Not every madarsa in Murshidabad is as rich as the Madarsa Jalilia Islamia Dar-ul-Huda. Some, like the Jamia Anwar-ul-Ulum in Dhuliyan, are poor and show it. But, with whispers about "big Gulf money" becoming officialese in these troubled times when suspected ISI agents are fished out of Murshidabad's mosques and madarsas with amazing frequency, the district's centres of Islamic study are under the scanner as never before.

"'Check our accounts.' This is what we tell the intelligence officials whose visits have grown more regular," says secretary of Al-Mahadus-Salafi Educational Complex Md Nayeemuddin. The madarsa, the only one in the district having a separate computer section for its students, is somewhere near the top when it comes to the list of suspected Gulf-funded madarsas.

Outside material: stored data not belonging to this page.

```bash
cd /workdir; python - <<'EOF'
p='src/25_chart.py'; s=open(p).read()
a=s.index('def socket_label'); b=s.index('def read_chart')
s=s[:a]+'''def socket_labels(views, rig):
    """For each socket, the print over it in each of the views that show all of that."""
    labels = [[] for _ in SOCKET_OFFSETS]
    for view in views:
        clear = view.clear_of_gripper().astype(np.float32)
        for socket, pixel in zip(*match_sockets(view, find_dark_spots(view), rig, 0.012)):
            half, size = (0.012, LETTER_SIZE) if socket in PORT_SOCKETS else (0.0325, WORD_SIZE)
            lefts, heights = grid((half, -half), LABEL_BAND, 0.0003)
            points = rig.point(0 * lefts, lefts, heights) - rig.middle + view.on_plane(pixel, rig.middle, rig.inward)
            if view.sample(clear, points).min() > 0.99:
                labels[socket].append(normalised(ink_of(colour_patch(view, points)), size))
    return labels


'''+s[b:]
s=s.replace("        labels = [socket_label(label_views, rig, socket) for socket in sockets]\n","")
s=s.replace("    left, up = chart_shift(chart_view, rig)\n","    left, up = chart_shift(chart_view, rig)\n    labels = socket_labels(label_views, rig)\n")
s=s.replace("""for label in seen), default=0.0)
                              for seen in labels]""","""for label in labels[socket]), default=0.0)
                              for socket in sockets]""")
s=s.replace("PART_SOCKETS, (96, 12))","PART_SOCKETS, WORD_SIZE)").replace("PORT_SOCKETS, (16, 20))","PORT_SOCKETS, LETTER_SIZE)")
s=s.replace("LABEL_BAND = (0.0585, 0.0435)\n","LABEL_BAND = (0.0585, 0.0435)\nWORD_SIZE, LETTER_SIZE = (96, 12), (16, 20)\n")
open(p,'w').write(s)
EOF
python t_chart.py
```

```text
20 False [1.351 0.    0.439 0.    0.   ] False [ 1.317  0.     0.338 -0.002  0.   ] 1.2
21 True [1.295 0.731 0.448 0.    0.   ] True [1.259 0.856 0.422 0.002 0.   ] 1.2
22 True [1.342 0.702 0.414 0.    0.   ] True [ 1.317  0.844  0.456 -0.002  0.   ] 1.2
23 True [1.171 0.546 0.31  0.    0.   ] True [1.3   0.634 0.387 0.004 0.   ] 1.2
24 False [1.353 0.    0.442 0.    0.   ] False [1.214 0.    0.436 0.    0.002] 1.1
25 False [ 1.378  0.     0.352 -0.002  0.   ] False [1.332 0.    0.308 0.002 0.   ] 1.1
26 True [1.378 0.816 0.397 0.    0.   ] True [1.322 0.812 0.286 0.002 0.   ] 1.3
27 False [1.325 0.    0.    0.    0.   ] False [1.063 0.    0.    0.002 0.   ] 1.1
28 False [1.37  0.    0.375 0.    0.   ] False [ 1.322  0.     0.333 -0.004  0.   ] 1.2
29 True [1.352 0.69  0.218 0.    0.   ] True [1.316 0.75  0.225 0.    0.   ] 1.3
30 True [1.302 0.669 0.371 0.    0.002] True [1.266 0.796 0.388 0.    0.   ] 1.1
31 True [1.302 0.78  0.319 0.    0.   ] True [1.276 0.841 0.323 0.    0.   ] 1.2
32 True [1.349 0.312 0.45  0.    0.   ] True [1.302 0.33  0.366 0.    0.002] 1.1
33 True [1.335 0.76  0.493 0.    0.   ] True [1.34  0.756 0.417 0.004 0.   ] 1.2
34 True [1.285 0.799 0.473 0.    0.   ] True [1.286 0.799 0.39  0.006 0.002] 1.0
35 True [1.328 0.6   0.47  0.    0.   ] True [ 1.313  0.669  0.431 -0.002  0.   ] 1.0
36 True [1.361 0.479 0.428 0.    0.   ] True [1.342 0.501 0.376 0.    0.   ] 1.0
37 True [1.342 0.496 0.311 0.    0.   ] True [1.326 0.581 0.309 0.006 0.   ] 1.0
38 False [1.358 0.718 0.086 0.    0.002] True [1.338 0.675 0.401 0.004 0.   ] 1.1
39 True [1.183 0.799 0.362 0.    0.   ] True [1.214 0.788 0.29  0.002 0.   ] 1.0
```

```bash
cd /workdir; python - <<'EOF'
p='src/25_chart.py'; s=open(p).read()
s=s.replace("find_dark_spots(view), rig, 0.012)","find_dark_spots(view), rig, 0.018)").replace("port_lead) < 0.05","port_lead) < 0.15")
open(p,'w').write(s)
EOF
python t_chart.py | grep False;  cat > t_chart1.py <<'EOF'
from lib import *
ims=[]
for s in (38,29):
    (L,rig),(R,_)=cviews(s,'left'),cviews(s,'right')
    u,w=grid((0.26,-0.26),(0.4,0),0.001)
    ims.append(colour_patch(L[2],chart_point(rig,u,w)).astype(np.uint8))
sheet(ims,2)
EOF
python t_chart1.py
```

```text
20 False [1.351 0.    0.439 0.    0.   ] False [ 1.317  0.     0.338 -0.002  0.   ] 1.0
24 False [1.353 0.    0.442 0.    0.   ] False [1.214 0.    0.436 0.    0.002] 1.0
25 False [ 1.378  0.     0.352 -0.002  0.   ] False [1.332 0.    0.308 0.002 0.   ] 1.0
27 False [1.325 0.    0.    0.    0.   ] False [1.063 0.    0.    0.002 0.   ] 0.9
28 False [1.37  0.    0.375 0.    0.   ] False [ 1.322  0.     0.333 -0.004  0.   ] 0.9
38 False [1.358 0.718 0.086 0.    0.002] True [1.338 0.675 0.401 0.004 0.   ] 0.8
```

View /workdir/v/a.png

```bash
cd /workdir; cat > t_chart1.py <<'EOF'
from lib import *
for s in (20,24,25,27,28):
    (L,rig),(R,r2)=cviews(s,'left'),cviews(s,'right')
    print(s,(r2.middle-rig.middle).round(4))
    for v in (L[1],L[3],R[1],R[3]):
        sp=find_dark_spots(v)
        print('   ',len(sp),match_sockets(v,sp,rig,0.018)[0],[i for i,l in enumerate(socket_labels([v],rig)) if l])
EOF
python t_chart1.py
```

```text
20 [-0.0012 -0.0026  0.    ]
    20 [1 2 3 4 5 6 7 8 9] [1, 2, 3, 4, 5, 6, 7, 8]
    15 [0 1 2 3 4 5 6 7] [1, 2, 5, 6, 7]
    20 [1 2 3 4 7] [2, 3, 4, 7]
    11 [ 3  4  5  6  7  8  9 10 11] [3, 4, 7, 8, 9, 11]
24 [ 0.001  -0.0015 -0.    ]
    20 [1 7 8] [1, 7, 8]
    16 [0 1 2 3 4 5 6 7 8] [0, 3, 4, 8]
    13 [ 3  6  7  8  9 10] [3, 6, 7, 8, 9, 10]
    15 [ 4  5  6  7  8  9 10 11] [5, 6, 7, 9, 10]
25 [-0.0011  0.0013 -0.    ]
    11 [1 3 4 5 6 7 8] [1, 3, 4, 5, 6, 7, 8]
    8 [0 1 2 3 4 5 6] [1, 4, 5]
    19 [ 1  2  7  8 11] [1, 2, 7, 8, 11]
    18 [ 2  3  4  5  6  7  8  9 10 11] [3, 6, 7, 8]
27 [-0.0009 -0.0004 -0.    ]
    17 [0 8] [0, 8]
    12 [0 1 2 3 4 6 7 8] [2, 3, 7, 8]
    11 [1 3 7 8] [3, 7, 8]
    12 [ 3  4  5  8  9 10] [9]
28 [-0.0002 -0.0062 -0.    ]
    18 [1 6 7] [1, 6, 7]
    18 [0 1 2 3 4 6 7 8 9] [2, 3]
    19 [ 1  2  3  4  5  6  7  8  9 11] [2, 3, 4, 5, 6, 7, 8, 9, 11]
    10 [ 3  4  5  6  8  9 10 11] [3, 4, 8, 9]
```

"Yes, we have received money from the Islamic Development Bank," says Nayeemuddin. "The grant was routed through the government of India," he explains. "We have now grown used to keeping our documents ready for intelligence officials," he says. The documents, however, have not slowed down the visits, he adds ruefully.

The very economics of running a madarsa - illegible to intelligence officials who most often are not from the minority community - adds to the "problem", says Surulia's Madarsa Dar-ul-Ulum head maulana Mufti Abdul Quddus.

The madarsa with 300 students and 20 teachers needs a quintal of rice everyday. Muslims of 65 neighbouring villages - the madarsa's hinterland - account for most of that. "Ashur," the maulana explains, "makes it compulsory for every Muslim to give over 2.5 per cent of his produce from the land to nearby religious institutions if he produces more than 40 maunds of crop every year."

Then there is the fetra, which requires Muslims to pay anything between Rs 15 and Rs 22 every day of the Ramzan month, and the zaqat that is 2.5 per cent of a Muslim's cash and movable property and has to be donated by every believer every year, he adds. "Add that up and you will understand how we can afford annual expenses of about Rs 10 lakh," says the maulana.

Officials, however, say the balance sheet does not really tally for most of Murshidabad's madarsas. "Some do really pull through somehow," a senior intelligence official said. "But you can distinguish between the madarsas having legal and illegal sources of funding," he claimed. "The strain of having to pull through hundreds of students and teachers and retainers without any unknown source of income has to show," he said.

According to information the administration has, much of the foreign money coming into madarsas and mosques is routed through the hawala trade. Another source of funding, according to the administration, is the flourishing trans-border smuggling in cattle-hide.

According to police estimates, every truck that goes illegally to Bangladesh carries hide worth more than Rs 5 lakh. "If the 2.5-per cent zaqat theory is true, just calculate the amount of money that goes into the madarsas and mosques if even 100 trucks cross over every day," the official explained.

Besides, there's "incontrovertible" proof in the form of the sprouting madarsas and mosques, say officials. Murshidabad has at least 10 times the official madarsa figure of 70; and the official figure of 428 mosques in the district is even farther off the mark.

"If madarsas and mosques are really unprofitable, as almost every other madarsa managing committee tells us, why at least one of either keeps coming up almost weekly?" a senior home department official posted in Murshidabad asked. A sound, logical explanation would stop the visits and interrogations immediately, he promised.